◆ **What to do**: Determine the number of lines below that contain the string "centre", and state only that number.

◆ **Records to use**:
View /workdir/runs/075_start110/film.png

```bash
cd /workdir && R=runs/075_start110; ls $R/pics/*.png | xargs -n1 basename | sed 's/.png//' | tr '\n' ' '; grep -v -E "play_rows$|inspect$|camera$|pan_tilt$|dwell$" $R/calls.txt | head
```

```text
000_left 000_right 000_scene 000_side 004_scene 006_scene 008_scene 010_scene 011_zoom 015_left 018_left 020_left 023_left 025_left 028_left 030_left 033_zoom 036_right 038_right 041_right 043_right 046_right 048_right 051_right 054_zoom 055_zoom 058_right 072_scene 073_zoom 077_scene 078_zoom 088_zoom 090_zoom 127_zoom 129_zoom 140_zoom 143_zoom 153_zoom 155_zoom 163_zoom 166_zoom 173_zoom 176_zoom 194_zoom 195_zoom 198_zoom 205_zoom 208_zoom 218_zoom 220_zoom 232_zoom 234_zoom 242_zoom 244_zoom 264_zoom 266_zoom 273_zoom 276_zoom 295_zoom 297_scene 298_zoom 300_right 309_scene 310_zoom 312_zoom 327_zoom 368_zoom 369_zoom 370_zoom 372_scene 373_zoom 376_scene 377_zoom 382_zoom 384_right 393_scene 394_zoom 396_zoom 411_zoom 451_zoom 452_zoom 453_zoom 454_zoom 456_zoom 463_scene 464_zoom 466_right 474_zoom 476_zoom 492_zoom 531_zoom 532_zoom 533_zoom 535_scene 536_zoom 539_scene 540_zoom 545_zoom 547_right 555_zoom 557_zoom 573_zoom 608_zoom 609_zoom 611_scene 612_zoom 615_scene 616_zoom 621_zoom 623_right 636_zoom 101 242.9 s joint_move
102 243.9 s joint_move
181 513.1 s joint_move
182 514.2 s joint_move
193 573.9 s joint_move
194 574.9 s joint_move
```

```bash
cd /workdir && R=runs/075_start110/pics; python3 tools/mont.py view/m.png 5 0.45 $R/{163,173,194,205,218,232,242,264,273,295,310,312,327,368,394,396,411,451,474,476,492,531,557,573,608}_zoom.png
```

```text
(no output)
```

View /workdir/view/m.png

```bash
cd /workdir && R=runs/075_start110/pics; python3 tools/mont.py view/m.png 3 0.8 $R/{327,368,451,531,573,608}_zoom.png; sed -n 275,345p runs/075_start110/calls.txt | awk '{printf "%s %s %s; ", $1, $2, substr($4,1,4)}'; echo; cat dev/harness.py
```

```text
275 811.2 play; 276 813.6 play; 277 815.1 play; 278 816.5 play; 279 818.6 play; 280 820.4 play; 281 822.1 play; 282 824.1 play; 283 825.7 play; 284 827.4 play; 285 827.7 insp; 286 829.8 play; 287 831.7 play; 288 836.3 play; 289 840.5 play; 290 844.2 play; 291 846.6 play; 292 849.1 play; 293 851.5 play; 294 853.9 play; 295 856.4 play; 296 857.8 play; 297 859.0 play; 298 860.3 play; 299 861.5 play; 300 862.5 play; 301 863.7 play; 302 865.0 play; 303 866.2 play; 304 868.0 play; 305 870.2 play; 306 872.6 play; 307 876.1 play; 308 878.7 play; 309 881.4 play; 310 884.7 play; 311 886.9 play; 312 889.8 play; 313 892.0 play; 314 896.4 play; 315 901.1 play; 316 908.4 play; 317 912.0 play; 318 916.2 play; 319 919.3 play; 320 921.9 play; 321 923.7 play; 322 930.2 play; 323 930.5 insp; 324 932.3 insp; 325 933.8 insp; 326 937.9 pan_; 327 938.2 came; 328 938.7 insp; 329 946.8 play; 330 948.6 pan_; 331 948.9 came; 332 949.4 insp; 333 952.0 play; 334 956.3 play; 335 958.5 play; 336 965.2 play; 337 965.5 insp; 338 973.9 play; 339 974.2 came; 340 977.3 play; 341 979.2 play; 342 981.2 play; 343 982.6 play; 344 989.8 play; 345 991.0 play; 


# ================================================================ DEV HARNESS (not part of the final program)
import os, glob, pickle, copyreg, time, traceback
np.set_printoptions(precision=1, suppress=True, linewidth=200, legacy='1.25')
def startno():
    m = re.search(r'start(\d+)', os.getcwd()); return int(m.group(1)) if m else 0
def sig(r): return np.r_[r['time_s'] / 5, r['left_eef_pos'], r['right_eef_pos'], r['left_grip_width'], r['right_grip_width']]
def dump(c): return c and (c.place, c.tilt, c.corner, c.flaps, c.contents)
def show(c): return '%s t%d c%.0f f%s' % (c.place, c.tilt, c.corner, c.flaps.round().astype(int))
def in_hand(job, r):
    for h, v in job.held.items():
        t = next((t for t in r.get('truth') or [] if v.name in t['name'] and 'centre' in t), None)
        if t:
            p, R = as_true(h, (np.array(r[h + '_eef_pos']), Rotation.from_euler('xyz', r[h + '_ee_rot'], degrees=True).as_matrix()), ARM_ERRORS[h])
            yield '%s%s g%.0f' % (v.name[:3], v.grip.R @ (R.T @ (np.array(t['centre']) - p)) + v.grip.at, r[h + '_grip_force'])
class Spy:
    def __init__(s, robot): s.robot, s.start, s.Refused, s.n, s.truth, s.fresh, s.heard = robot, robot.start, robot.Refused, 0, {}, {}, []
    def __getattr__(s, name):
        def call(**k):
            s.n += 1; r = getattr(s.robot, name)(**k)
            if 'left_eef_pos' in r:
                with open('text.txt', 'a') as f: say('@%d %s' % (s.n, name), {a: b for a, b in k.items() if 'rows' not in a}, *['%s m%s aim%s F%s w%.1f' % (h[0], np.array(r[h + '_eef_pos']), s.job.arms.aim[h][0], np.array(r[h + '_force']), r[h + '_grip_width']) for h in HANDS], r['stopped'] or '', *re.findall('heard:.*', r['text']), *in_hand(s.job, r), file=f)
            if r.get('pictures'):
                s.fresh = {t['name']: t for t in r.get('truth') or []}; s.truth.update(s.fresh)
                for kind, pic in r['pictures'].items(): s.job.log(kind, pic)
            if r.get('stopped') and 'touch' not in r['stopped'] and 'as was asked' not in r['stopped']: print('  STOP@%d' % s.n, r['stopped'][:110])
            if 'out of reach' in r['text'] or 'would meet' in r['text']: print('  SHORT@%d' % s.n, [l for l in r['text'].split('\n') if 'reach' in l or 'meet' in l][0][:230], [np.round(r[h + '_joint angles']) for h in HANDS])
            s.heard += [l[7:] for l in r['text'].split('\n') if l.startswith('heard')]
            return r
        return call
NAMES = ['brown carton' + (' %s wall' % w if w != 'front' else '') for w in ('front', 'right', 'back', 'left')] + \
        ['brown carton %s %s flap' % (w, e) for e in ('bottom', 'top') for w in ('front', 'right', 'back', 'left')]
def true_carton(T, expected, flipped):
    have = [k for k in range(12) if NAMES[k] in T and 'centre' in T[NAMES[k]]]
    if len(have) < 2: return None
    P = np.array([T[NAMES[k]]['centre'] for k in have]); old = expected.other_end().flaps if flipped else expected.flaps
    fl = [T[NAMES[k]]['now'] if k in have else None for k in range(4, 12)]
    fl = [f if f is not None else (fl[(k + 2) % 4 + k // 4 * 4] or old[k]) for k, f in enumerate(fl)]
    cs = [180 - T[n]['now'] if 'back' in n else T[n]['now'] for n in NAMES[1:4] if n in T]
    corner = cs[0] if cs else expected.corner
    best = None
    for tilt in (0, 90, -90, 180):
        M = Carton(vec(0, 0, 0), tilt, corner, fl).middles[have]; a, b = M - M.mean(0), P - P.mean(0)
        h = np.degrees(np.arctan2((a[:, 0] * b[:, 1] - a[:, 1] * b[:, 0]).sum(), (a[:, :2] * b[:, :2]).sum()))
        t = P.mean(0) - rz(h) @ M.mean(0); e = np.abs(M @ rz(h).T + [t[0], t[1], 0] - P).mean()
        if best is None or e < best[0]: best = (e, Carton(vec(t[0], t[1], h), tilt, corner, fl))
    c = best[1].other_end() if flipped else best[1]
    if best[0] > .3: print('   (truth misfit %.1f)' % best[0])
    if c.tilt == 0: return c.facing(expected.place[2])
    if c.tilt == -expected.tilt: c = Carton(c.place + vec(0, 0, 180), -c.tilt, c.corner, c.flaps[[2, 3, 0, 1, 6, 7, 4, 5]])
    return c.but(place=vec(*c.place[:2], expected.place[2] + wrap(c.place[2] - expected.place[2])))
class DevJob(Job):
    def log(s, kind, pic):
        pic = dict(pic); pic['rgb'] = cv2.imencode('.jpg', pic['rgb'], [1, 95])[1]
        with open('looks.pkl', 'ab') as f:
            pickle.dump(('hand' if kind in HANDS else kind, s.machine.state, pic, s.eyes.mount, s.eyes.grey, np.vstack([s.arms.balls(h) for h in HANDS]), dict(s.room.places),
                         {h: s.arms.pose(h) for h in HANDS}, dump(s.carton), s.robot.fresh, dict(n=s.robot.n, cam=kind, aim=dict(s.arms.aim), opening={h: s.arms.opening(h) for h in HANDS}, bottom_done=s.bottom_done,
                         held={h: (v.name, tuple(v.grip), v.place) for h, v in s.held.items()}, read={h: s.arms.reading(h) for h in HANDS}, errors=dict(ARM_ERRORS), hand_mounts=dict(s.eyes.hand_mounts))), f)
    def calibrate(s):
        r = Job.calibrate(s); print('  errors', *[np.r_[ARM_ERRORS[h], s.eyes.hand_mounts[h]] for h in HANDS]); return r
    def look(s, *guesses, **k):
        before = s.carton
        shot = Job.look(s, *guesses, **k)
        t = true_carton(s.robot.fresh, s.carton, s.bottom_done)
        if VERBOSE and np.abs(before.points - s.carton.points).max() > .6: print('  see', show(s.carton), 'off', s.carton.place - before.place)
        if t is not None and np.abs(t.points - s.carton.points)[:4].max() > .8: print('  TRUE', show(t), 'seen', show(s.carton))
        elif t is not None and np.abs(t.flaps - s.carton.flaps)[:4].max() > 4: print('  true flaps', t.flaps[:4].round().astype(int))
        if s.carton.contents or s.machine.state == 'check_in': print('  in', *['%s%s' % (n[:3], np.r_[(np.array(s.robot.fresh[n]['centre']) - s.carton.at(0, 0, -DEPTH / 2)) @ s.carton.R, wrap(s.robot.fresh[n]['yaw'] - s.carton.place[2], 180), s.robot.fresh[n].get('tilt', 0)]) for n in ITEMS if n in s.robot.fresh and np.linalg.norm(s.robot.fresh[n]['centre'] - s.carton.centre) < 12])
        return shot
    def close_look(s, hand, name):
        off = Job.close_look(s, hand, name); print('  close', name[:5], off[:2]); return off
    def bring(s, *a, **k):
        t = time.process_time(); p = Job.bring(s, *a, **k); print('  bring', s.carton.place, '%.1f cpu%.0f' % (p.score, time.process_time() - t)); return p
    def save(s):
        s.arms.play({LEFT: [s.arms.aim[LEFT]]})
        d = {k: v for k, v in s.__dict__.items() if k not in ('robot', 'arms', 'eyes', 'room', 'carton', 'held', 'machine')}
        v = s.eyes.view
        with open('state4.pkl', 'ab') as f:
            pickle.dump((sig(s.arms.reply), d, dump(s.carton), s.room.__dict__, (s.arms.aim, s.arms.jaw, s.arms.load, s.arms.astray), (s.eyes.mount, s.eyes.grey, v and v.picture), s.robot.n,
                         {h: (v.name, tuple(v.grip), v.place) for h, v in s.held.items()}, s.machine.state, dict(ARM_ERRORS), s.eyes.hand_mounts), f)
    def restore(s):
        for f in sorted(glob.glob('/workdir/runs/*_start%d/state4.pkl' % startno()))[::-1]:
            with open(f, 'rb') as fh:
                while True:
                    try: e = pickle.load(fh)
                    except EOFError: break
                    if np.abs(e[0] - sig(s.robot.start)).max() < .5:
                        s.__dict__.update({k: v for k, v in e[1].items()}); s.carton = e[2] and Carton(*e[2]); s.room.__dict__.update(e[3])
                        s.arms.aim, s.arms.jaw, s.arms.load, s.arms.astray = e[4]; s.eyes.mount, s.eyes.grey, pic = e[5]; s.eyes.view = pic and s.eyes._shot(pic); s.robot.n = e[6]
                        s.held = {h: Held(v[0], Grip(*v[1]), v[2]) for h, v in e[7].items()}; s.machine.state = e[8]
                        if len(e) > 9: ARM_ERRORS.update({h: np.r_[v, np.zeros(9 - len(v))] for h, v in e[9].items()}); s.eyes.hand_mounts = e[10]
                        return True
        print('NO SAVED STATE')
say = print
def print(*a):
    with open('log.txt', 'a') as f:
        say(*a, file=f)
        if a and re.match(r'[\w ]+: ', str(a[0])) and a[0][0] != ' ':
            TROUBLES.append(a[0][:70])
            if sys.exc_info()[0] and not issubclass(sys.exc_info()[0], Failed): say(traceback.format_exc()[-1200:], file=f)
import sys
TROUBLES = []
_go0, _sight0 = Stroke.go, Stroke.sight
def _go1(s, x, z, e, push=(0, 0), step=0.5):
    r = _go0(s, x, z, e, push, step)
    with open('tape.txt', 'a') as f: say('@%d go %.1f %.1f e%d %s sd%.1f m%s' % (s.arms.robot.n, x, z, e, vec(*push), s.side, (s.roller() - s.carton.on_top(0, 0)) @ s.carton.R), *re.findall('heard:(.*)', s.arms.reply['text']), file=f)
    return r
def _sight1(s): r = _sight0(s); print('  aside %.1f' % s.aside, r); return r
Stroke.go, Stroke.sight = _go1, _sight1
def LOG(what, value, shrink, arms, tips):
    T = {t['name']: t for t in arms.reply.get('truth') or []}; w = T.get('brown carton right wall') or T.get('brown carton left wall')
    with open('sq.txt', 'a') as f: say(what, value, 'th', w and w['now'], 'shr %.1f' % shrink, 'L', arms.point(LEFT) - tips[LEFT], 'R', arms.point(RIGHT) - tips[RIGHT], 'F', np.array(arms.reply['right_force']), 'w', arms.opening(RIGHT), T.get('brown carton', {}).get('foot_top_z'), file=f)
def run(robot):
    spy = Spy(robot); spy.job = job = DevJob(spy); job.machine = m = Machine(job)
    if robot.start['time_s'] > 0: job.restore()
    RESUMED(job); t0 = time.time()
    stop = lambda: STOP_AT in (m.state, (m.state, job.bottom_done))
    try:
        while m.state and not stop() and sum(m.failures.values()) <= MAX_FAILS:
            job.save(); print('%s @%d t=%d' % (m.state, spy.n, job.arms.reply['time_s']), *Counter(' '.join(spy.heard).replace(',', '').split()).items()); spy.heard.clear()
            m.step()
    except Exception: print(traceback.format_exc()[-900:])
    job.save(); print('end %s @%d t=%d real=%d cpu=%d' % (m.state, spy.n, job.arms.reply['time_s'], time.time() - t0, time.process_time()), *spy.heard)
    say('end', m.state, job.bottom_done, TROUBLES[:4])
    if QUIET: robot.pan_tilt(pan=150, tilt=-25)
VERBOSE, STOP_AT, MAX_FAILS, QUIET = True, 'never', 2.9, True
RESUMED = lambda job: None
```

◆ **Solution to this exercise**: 5